Why Bidding On Competitor Keywords Isn’t Recommended For SMBs

Why Bidding On Competitor Keywords Isn’t Recommended For SMBs

Can’t we intercept our competitors’ online traffic and drive it to our own website?’ Has to be one of the top most frequently asked questions by paid search campaign managers to the BDG team.

Now, in reality, I fully understand the charm behind this idea: there’s no need to build brand awareness and you can piggyback on existing industry/brand recognition – which is critical for products that are more challenging to categorize with keywords.

Ultimately, for small to medium sized businesses, this seems like a fast track to kick off growth with certainty. Yet, is it really the shortcut to a successful PPC campaign? Let’s discuss.

The Criticality Of Quality Score

The BDG team has done a fair amount of experimentation with this idea – and we concluded that, no, it’s not a recommended tactic for all businesses  – especially not businesses that are new or small. 

To further explore this topic, we need to first introduce the very key concept of the Quality Score

Here’s how Google Ads defines a Quality Score: 

“Quality Score is a diagnostic tool meant to give you a sense of how well your ad quality compares to other advertisers.

This score is measured on a scale from 1-10 and available at the keyword level. A higher Quality Score means that your ad and landing page are more relevant and useful to someone searching for your keyword, compared to other advertisers.”

In plain language, your Quality Score is a reflection of ad relevance and the user experience in comparison to your competitors. You can view this data on your Google Ads dashboard:

As a result, the lower the quality score, the lower the relevancy. The lower the relevancy – the harder it is for ads to show up for your ideal customer. The lower the relevancy, the more expensive the ad becomes. 

But how does Google determine what’s relevant and what’s not?

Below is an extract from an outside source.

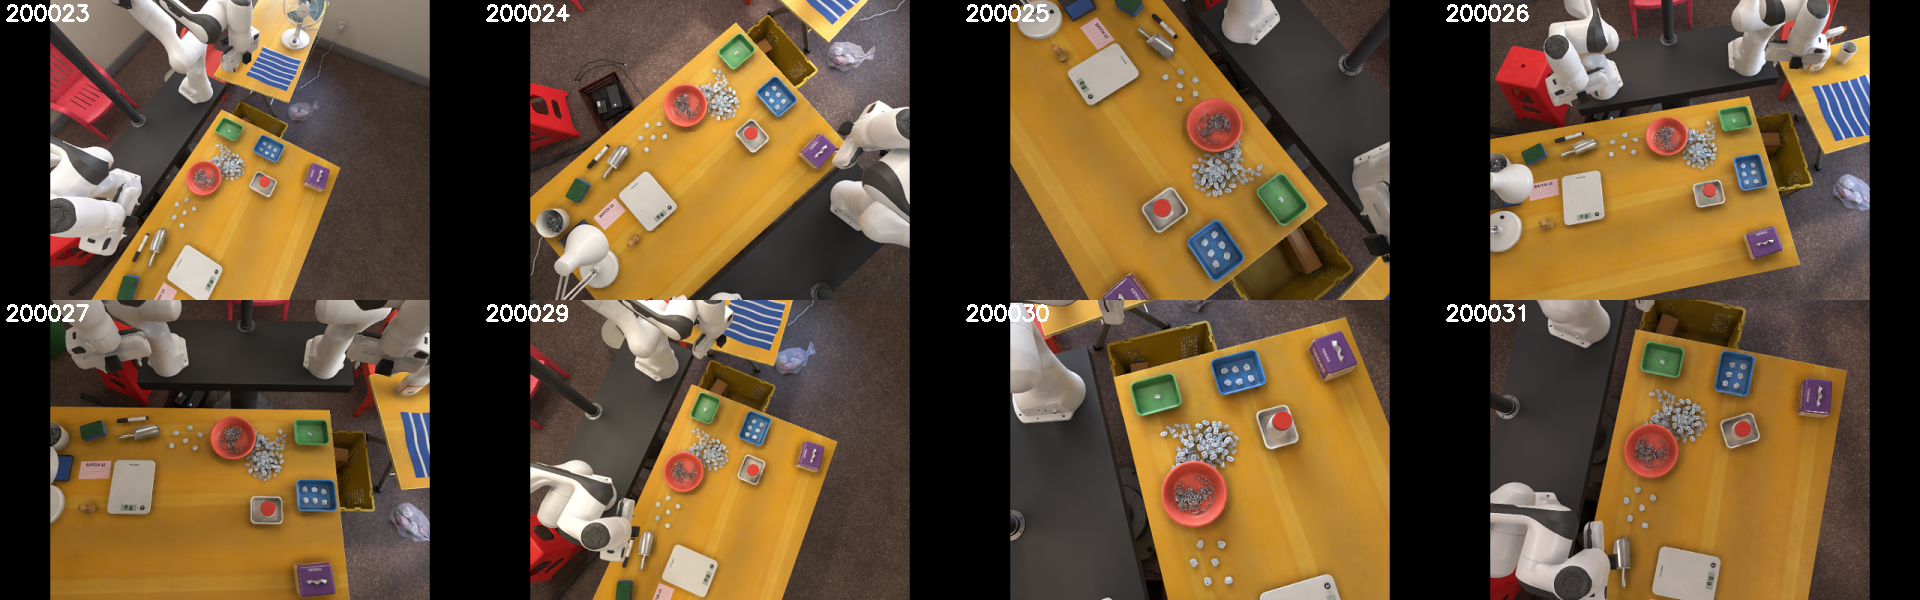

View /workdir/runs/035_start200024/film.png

Here are the three components that influence how Google determines the Quality Score for an ad: 

  • How often users click on the ads when they see it
  • How relevant the ad copy is to the search query
  • How relevant the landing page is to the search query. 

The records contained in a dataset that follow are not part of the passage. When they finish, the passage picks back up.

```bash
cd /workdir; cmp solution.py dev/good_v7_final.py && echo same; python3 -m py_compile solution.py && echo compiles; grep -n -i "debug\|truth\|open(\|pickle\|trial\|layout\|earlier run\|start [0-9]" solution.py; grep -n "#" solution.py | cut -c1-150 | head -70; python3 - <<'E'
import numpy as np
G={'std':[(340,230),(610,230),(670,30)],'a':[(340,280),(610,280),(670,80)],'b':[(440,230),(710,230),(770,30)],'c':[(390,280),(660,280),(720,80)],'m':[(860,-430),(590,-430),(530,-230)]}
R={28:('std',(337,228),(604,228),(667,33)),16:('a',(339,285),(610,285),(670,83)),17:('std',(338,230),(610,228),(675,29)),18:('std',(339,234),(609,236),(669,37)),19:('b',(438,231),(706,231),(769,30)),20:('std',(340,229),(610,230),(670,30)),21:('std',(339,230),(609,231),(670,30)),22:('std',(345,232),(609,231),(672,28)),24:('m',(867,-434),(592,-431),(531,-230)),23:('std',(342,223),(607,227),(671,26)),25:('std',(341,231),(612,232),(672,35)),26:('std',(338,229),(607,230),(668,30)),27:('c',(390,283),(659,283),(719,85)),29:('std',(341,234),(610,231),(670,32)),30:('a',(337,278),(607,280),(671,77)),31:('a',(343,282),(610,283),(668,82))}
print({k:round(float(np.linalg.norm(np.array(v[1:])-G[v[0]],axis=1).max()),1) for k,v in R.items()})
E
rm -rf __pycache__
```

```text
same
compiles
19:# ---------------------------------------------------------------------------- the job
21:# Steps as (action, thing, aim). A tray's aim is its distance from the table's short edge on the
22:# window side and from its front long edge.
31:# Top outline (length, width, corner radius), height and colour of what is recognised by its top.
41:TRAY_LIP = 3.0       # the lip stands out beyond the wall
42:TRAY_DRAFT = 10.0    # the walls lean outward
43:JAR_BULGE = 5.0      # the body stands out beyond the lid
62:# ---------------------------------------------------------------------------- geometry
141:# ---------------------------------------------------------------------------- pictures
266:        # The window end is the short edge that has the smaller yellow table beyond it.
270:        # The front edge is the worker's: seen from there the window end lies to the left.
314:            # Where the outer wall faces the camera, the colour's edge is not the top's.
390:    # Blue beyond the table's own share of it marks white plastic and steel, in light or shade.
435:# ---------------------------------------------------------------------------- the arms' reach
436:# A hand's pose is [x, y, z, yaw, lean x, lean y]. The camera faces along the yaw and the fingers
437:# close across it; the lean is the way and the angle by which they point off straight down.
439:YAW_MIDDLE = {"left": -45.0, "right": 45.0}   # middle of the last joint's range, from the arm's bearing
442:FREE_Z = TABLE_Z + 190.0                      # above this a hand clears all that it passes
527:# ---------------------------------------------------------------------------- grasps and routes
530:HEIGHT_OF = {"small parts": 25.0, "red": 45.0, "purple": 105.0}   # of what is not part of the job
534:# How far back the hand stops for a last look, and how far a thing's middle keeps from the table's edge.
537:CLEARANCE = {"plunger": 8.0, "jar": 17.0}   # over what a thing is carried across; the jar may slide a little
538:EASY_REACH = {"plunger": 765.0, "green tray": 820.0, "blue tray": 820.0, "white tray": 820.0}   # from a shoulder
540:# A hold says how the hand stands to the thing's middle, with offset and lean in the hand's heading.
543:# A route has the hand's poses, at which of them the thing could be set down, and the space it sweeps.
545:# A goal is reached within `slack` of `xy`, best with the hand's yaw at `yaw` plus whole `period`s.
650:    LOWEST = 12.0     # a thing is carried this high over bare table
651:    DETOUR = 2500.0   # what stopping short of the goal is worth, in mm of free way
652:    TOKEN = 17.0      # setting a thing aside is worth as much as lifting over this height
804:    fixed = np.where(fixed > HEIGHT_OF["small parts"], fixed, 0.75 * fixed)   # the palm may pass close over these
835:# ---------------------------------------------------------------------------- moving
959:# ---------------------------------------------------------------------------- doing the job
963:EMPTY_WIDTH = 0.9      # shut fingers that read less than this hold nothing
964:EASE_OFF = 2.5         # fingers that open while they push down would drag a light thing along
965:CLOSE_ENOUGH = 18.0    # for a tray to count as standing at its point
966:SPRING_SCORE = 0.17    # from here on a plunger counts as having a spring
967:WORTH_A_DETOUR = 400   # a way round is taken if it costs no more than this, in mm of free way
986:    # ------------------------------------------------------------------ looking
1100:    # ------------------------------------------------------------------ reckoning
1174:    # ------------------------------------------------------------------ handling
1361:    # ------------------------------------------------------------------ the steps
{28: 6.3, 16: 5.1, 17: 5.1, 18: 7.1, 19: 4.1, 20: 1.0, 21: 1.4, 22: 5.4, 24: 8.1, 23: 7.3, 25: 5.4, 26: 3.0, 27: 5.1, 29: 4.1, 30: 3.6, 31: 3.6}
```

Each component is measured nomically: below average, average, and above average. 

The Cons Of Competitor Campaigns

Now that we understand what Quality Score is for and how Google uses it to determine which ads to show for which search query, it becomes clearer why competitor campaigns are not the optimal solution for rapid traffic acquisition. 

In general, from employing such a strategy, businesses could expect the following cons :

Con #1: More expensive traffic

Since competitor brand names have little to do with the advertiser, the Quality Score for your keywords would naturally be lower no matter what optimization you put into place.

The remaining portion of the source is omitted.